Heightened expectations that the Fed could announce another round of quantitative easing, known as QE3, after a two-day policy meeting ends on Thursday were likely to support demand for the euro in coming days, market players said.
Sentiment towards the single currency was more positive after the European Central Bank last week unveiled a plan to cut borrowing costs for indebted peripheral countries, although some investors took profit on the euro's rally.
Analysts said with Dutch elections and a German constitutional court ruling on the euro zone permanent bailout fund also due this week, investors would be wary of pushing the single currency much higher.

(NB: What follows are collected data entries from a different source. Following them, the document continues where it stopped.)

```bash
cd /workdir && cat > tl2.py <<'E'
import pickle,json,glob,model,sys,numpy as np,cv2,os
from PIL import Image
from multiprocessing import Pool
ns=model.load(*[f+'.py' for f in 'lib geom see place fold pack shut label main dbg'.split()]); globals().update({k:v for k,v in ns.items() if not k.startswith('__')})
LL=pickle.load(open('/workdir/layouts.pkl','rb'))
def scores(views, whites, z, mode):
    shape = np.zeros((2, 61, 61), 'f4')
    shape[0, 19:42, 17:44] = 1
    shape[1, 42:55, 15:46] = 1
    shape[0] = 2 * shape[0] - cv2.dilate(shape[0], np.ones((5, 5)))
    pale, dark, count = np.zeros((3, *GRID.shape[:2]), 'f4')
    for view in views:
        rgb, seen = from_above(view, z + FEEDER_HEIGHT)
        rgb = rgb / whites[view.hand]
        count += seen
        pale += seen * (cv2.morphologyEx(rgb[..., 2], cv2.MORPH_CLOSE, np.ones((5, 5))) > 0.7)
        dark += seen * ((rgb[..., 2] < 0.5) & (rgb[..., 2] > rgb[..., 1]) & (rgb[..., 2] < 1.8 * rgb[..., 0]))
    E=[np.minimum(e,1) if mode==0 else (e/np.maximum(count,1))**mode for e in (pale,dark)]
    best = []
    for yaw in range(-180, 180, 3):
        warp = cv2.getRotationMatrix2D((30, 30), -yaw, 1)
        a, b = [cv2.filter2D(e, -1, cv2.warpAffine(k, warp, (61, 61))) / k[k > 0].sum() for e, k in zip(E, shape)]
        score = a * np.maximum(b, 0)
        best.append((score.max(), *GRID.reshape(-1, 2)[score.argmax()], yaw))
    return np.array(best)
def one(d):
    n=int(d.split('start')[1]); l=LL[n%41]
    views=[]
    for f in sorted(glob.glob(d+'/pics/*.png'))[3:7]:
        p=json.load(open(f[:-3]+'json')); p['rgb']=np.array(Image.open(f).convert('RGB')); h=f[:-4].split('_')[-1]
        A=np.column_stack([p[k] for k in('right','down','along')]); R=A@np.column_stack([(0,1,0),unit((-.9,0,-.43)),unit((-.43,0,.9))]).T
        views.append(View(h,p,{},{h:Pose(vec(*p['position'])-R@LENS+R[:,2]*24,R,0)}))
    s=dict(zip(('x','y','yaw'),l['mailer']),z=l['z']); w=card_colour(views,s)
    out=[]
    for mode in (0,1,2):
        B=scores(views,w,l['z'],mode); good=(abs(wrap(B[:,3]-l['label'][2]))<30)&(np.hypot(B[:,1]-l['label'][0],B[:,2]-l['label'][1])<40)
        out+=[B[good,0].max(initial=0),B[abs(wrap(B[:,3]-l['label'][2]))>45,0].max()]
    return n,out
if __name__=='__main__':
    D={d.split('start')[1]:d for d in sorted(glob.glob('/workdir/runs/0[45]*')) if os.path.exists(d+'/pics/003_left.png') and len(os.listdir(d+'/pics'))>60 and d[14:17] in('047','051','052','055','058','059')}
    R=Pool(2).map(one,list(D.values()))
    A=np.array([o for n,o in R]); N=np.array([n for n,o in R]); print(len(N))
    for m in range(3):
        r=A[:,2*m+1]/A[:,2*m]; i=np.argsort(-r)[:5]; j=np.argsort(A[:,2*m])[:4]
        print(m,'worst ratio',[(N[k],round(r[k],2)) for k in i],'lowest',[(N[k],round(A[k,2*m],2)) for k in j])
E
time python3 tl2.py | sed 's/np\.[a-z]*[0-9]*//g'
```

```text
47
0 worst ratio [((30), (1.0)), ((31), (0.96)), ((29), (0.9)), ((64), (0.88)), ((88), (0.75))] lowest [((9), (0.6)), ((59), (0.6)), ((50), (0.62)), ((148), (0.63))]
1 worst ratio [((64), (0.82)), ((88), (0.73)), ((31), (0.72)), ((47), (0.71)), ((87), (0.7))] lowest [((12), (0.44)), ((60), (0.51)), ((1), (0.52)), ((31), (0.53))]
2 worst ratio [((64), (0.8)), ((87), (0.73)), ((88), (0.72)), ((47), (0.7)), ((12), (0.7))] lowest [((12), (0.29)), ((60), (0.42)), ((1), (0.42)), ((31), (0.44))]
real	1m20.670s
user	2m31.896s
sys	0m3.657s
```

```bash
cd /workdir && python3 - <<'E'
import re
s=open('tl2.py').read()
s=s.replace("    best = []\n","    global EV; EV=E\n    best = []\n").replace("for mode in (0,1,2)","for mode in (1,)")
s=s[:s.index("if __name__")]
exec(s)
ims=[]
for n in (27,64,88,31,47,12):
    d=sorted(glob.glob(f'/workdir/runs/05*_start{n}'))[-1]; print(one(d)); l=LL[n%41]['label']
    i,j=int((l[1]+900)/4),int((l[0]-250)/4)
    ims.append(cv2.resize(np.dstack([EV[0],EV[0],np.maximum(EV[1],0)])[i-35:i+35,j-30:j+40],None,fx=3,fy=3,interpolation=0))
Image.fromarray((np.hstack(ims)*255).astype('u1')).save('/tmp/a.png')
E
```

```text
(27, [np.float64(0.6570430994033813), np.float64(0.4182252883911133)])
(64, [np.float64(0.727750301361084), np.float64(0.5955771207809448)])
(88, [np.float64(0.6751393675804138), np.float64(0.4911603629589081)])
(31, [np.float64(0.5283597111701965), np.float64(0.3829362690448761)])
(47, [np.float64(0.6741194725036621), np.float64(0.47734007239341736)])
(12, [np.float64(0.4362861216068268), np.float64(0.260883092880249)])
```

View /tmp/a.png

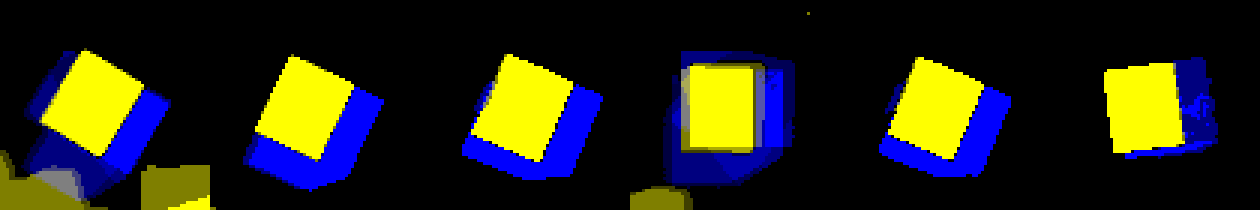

"There's a good deal of event risk on the agenda but for now even the euro bears are reluctant to be too bearish," said Jeremy Stretch, head of currency strategy at CIBC.
"It may be the case that we grind higher with the Fed decision on Thursday being the predominant driver. The risks of more QE have increased since (U.S. jobs data on) Friday."
The euro dipped 0.1 percent to $1.2797, still near Friday's high of $1.2818 on trading platform EBS, which was its strongest since May 22.
Technical analysts said there was strong resistance from the 200-day moving average at $1.2836, but the fact the euro had climbed above $1.2750 suggested further gains were possible.
The single currency could start rising towards $1.30 if the Fed announces QE3 this week and Germany's constitutional court backs the ESM bailout fund in a ruling due on Wednesday, said Satoshi Okagawa, senior global markets analyst for Sumitomo Mitsui Banking Corporation in Singapore.
But it was still vulnerable to developments in Spain, which may have to ask for a bailout, and Greece, whose foreign lenders rejected parts of an austerity package prepared by the government.
"We may see a false dawn, so to speak, and a rise to around $1.30," Okagawa said. "But if you ask whether that will lead to a full-blown change in trend, I think that might be difficult."
DOLLAR UNDER PRESSURE
The dollar index, which measures the dollar's value against a basket of currencies, stood at 80.283, stuck near a four-month low of 80.151 hit on Friday after data showed U.S. jobs growth slowed sharply in August.
In a Reuters poll conducted after the numbers, economists saw a 60 percent chance of the Fed embarking on QE3 this week, compared with 45 percent in a late August poll.
More stimulus from the Fed would make it attractive for investors to use the dollar as a funding currency to buy higher yielding assets in carry trades.
Expectations of Fed easing helped lend support to the Australian dollar, which retreated slightly after hitting a two-week high of US$1.0401 on Friday.
The Australian currency was last down 0.3 percent at $1.0353 , having come under pressure after data showed a surprising year-on-year drop in China's imports in August. The Aussie dollar tends to be sensitive to economic data from China, Australia's biggest export market.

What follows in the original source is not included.